A thioether is a type of functional group characterized by a sulfur atom bonded to two alkyl or aryl groups. It is very stable and resembles ethers, although sulfur replaces the oxygen atom.
In the reaction between cysteine and iodoacetic acid, the thiol group of cysteine is transformed into a thioether linkage. This occurs as the nucleophilic thiolate anion attaches to the carbon atom previously bonded to iodine, thus creating a covalent bond between sulfur and carbon. This transformation is essential in biological systems, often leading to more chemically stable and functional derivatives of cysteine.

Leaving Group

A leaving group is an atom or group of atoms that can depart with an electron pair in a substitution or elimination reaction. The effectiveness of a leaving group is key for reactions to proceed smoothly. Generally, a good leaving group should be able to stabilize the negative charge once it departs and is often weakly basic.

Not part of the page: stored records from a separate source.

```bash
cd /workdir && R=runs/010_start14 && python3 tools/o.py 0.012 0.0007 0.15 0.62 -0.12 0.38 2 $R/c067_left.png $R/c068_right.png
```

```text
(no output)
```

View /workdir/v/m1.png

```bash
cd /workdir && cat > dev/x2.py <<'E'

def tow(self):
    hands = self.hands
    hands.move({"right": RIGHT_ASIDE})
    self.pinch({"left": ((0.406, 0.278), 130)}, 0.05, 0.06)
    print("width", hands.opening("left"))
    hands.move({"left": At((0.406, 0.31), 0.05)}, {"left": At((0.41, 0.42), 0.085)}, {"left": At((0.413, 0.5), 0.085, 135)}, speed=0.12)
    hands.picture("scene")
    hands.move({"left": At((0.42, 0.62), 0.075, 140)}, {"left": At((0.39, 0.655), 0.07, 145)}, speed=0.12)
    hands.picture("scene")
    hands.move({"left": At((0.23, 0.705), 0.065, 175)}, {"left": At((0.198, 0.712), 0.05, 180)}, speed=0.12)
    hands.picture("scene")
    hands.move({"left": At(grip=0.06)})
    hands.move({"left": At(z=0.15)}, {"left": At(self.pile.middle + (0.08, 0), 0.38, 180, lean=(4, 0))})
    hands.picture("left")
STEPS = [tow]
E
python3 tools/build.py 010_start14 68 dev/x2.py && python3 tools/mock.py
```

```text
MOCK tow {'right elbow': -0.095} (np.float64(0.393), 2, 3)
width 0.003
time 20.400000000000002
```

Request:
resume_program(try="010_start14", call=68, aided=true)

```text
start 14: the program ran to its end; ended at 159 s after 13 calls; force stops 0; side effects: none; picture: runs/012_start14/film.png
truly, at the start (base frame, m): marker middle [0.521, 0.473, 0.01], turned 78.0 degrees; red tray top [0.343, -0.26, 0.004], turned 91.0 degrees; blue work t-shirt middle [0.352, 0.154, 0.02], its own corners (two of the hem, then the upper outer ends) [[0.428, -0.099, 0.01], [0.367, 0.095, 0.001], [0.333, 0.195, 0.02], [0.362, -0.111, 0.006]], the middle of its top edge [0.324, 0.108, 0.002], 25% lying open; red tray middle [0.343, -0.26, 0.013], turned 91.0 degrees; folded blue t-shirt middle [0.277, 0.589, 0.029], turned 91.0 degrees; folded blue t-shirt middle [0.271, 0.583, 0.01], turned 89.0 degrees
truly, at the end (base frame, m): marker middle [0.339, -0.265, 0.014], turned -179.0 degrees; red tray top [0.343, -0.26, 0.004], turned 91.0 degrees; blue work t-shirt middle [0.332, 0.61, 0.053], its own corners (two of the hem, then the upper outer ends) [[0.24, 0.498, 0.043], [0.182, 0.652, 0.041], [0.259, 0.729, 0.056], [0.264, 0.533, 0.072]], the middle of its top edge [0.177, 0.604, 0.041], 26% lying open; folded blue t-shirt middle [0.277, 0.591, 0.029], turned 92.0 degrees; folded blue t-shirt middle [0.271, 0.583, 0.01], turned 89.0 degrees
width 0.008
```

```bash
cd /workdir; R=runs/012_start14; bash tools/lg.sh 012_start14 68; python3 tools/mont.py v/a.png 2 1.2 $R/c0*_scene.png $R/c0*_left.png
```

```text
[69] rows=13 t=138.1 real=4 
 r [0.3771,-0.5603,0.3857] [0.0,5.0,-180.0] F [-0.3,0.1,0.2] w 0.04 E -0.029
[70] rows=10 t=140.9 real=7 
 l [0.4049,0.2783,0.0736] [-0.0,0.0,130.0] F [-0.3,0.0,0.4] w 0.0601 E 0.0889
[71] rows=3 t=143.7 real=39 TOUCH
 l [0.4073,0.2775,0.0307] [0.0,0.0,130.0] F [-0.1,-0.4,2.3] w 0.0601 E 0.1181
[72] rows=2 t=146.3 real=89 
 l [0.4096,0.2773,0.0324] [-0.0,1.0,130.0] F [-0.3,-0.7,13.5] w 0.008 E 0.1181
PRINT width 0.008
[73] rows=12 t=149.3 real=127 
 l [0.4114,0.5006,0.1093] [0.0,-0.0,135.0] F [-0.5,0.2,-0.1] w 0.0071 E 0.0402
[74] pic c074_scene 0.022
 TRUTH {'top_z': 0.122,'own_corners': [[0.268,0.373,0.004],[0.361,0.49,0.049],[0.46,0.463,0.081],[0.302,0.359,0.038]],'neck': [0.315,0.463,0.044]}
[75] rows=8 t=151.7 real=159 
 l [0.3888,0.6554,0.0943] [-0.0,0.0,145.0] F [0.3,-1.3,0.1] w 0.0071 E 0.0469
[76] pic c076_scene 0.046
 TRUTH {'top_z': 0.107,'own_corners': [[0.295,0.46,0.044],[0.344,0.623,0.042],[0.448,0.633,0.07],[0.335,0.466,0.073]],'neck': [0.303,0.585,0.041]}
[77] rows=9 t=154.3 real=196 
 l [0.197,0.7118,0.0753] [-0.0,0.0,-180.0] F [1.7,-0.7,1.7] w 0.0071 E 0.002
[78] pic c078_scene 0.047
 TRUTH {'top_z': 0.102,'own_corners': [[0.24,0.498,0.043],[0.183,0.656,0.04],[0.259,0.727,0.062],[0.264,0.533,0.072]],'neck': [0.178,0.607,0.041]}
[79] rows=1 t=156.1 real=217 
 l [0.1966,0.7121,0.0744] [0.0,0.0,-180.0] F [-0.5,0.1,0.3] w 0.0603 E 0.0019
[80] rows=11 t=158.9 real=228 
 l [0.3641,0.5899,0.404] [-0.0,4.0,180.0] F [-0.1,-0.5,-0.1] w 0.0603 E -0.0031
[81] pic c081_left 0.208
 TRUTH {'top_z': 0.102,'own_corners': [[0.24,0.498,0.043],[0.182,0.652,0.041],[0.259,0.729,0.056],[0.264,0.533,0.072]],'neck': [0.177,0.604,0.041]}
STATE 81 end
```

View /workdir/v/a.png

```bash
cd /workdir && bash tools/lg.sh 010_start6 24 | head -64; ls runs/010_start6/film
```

In the SN2 reaction with iodoacetic acid, the iodine atom acts as the leaving group. It is a good leaving group because iodine is large and can accommodate extra electron density comfortably after it is displaced. As the thiolate ion attacks, iodine departs as an iodide ion (\(I^-\)), facilitating the formation of the new covalent bond between the thiolate sulfur and the carbon atom, completing the nucleophilic substitution process.